As for college debt, that should be addressed while (or before you go) in school. My daughter paid for her room and board, at the school or in an apartment nearby, while we paid for the tuition. She has her degree and no educational debt, nor did we pay for everything. My son didn't finish college, but he had no educational debt either.
Maybe they aren't offering something the customer wants, at an affordable price. Back in 1969 jsut before my 20 th birthday, I bought my first car for $100. I suppose that could be translated to $1000 or so now for inflation. In Pittsburg, Kansas, where I grew up, it is about three miles to the North side of town from where we lived, to a mile South and about a mile West to two to three miles to the East, cars weren't a big necessity, I had to pay for everything, and without much of a job, I couldn't afford one at first either.
Tom Waits
Yeah, Taran, thank you: I know his song.

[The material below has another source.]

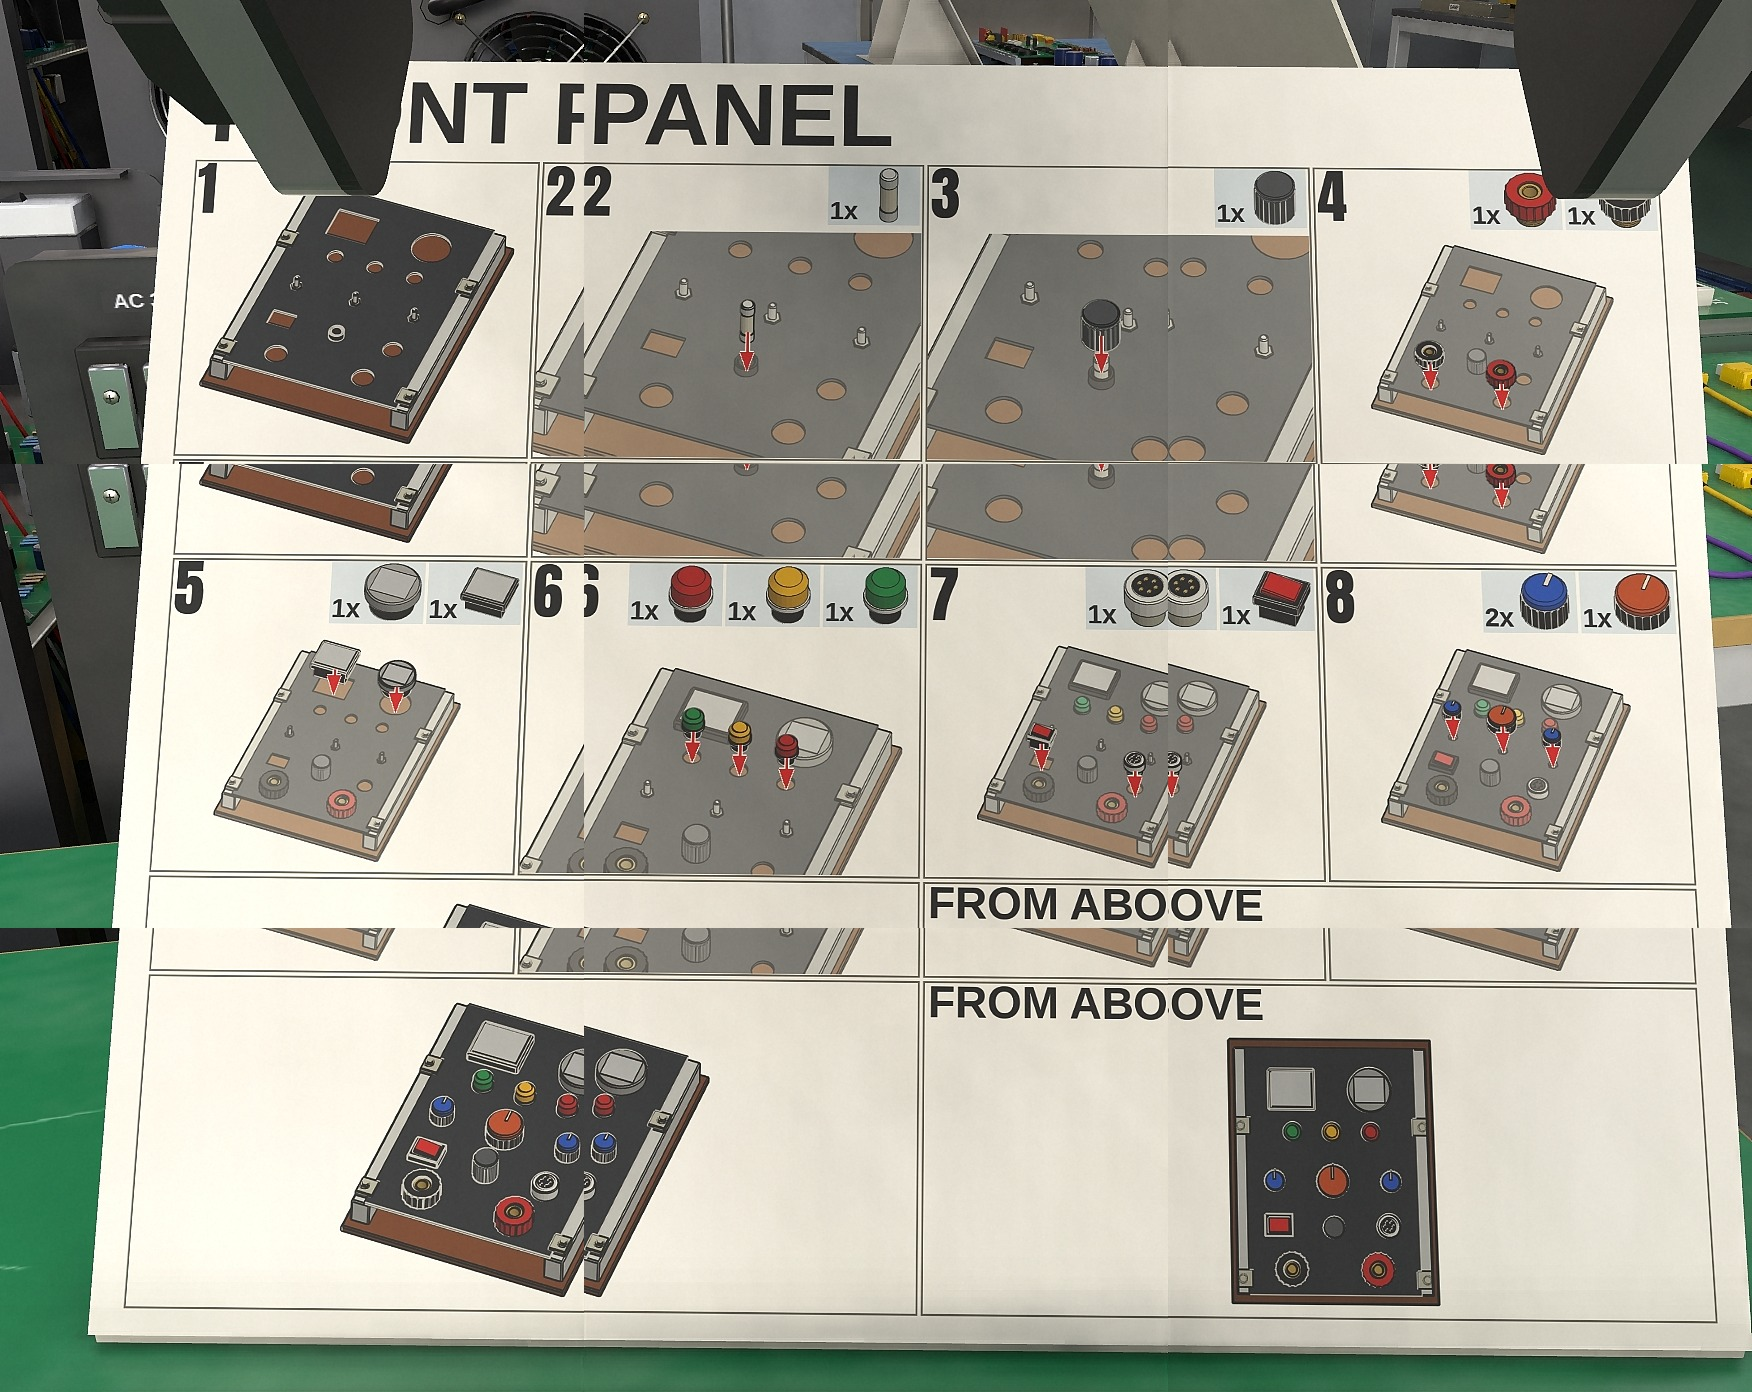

Car makers strive to make their more and more crap products saleable by putting in them more HP's and making them more vroom-vroom, in spite of the ever more stringent speed limits; and making them more like wheeled computers, to lure young consumers. It's no winning strategy, because young consumers care for their own - continuously reduced - budget, than car makers'. A picture of cars industry's future is very likely to be just the same as domestic appliances': what makes anyone to change the washing machine or the oven or the fridge every year, when it still works? I would rather recommend the car industry Marketeers and Budgeteers to lift their bottoms from their rich chairs, and go down on the road and know and understand what happens there: that's reality, not their ivory tower. Thank you.